Now they're taking aim at restaurant meals:
Many U.S. chain restaurants are promoting "extreme eating" with dishes that pack at least a day's worth of calories and fat, without giving customers facts about their orders, a consumer group said on Monday.
Displaying restaurant offerings including a cheese-laden chicken-and-pasta dish they dubbed "Angioplasta," officials at the Center for Science in the Public Interest said such dishes help fuel national epidemics of obesity and heart disease.
They urged local, state and national governments to make restaurants list nutritional data on their menus.
Michael Jacobson, the group's executive director, took aim at "table-service" chain restaurants like Ruby Tuesday's and Uno Chicago Grill. Such places increasingly stuff their dishes with extra unhealthy ingredients, he said.

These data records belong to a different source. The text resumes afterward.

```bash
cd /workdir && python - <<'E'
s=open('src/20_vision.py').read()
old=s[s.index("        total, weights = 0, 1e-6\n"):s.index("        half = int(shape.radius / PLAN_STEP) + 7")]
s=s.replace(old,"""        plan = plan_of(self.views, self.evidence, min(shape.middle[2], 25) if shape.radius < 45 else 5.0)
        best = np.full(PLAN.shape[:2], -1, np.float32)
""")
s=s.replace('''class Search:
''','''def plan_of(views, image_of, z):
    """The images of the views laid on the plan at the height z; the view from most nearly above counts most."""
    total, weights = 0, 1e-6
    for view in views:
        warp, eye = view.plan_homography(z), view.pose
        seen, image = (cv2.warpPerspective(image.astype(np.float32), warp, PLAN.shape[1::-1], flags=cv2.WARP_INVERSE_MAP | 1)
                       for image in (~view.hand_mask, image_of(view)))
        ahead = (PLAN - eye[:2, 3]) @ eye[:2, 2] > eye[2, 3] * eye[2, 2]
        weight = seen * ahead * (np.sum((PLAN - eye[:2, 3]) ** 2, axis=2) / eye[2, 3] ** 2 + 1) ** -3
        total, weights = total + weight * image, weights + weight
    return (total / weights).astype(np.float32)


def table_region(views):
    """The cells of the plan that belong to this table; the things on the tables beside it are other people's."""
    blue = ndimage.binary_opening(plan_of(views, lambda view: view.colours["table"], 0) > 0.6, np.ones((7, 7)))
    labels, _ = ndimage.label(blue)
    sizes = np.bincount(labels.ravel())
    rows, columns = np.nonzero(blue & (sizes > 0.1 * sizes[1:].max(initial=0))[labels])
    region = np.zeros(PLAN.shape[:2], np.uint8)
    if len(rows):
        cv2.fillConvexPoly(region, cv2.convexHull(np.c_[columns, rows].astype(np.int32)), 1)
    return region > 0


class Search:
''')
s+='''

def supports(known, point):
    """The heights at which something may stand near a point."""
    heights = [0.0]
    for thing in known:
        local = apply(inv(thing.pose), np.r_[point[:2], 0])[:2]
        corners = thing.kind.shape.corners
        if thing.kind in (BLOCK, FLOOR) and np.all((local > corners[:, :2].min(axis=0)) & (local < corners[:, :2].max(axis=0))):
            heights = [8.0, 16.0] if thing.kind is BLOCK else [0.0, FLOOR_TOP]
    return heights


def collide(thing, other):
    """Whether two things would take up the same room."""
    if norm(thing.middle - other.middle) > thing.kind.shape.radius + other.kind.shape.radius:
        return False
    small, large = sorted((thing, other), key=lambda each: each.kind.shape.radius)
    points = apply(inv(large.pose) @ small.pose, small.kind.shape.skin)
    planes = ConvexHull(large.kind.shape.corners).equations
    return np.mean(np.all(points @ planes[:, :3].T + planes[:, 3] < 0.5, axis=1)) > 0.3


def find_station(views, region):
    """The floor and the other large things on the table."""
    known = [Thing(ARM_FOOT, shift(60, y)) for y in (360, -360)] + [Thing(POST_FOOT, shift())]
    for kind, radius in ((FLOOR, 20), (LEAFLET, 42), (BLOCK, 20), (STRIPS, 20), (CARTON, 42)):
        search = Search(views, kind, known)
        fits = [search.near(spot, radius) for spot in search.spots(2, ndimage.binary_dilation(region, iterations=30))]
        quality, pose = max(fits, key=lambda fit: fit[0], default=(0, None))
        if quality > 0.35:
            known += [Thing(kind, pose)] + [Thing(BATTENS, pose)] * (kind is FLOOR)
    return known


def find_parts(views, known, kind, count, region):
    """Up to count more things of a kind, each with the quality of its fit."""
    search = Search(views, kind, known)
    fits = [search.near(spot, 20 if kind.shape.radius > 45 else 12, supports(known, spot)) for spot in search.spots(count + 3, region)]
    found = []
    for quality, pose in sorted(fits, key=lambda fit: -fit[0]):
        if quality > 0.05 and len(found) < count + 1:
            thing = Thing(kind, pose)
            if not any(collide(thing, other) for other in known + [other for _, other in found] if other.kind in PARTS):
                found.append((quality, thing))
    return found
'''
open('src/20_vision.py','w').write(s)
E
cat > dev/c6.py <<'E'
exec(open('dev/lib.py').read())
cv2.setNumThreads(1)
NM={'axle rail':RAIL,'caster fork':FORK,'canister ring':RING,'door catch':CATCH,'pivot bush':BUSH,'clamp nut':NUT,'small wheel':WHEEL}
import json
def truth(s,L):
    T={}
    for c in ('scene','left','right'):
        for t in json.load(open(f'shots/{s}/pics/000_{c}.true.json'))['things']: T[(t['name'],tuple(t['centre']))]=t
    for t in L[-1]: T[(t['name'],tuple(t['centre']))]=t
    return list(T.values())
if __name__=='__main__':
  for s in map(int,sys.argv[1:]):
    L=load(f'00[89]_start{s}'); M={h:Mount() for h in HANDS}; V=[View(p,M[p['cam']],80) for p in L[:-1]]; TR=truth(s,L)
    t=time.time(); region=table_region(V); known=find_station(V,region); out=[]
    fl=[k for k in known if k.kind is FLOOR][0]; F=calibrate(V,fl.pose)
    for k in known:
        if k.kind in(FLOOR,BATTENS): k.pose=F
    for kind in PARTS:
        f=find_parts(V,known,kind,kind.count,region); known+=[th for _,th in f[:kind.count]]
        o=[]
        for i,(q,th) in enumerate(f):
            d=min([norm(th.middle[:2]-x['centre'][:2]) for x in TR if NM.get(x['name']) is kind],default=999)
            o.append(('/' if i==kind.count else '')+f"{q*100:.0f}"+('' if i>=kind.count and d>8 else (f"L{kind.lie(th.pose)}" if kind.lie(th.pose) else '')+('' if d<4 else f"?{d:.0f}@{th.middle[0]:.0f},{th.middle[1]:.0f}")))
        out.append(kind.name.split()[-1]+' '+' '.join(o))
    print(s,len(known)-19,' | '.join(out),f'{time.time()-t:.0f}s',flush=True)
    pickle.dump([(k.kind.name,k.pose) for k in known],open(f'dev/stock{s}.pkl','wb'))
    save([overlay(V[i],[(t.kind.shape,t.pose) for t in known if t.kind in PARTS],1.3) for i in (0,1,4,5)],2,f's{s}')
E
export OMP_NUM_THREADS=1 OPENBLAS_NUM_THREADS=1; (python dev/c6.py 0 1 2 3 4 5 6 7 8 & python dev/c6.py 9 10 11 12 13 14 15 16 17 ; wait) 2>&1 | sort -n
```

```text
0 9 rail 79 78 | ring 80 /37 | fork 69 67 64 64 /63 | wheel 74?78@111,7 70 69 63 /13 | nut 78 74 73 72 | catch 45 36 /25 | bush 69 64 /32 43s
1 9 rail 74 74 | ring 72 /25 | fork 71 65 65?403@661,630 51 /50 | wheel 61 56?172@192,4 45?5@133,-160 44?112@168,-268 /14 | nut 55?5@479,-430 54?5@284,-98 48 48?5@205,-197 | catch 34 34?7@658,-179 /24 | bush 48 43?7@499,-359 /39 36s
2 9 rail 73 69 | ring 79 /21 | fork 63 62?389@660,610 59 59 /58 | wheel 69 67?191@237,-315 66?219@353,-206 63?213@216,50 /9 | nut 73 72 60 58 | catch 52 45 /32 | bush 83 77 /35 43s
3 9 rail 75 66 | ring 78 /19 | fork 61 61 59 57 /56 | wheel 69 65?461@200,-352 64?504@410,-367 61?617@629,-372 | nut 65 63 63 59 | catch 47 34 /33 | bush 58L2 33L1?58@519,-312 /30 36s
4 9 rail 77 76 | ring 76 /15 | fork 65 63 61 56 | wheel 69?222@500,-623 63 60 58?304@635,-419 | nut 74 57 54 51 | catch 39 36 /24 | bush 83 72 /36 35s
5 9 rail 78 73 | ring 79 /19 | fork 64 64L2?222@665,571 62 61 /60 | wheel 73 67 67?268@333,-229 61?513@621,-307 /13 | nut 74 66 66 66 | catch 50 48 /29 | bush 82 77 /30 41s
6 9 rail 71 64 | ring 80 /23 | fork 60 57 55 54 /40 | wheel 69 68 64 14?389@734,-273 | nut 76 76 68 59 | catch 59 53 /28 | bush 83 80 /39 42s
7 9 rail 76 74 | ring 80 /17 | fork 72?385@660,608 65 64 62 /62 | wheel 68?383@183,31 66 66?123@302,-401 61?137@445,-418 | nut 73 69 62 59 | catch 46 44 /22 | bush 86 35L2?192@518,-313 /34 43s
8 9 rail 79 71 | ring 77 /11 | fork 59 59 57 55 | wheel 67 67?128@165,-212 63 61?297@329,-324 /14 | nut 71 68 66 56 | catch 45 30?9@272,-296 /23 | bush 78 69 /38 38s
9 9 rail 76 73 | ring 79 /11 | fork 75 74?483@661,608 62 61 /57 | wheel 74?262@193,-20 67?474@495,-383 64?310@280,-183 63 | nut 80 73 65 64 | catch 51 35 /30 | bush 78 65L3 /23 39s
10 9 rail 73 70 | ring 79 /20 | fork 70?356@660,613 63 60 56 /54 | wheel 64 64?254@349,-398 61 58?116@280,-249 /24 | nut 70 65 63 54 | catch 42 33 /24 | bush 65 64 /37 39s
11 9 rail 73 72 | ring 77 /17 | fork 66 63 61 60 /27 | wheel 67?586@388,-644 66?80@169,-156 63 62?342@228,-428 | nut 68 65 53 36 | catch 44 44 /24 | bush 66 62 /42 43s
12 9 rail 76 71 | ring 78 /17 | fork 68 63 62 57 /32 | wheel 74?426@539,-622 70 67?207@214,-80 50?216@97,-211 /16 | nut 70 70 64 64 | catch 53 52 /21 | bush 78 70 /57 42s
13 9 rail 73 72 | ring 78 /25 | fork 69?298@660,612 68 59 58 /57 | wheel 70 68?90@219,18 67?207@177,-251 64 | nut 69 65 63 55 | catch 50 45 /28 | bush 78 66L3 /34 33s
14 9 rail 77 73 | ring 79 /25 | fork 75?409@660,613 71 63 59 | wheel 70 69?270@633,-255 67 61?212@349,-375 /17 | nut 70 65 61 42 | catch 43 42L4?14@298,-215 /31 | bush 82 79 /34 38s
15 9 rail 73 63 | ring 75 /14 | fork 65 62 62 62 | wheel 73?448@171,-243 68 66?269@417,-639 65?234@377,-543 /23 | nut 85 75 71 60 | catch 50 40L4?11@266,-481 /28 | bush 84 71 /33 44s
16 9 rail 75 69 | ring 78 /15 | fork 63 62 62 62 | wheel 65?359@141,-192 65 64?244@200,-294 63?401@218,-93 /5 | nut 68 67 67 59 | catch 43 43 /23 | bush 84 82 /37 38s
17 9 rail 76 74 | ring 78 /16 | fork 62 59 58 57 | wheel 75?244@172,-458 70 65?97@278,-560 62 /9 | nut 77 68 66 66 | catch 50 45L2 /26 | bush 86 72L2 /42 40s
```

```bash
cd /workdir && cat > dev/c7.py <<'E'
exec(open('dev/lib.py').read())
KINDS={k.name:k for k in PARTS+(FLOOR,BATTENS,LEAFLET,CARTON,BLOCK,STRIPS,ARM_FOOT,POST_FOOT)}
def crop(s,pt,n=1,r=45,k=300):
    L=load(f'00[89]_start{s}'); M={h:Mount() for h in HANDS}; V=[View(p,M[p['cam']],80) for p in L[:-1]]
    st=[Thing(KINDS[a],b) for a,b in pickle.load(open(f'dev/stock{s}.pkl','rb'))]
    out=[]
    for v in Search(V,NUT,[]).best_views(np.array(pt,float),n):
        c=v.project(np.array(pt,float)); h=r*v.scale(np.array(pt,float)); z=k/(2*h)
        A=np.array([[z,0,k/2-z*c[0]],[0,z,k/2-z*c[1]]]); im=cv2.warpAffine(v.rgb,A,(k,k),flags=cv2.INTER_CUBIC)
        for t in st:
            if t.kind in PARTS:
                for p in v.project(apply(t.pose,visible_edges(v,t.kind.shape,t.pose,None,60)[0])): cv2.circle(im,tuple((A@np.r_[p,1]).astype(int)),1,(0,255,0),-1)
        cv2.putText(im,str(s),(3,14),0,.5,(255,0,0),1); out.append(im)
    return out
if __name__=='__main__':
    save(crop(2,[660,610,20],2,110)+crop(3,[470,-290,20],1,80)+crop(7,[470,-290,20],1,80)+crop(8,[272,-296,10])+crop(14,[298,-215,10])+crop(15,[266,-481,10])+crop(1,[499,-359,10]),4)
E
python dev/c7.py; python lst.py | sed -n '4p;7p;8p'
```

"What we're finding is that table-service restaurants have launched into a whole new era of extreme eating," Jacobson said. "If we're going to deal with the epidemic of obesity and the tremendous prevalence of heart attacks and strokes, we're going to have to do something about restaurant foods."
Look, it's terribly simple. People own their own bodies and if they want to die well fed and fat, then so be it. What they stuff into their mouths is no business of anyone else's.
But then, it's tough to raise money for the CSPI with that sort of attitude.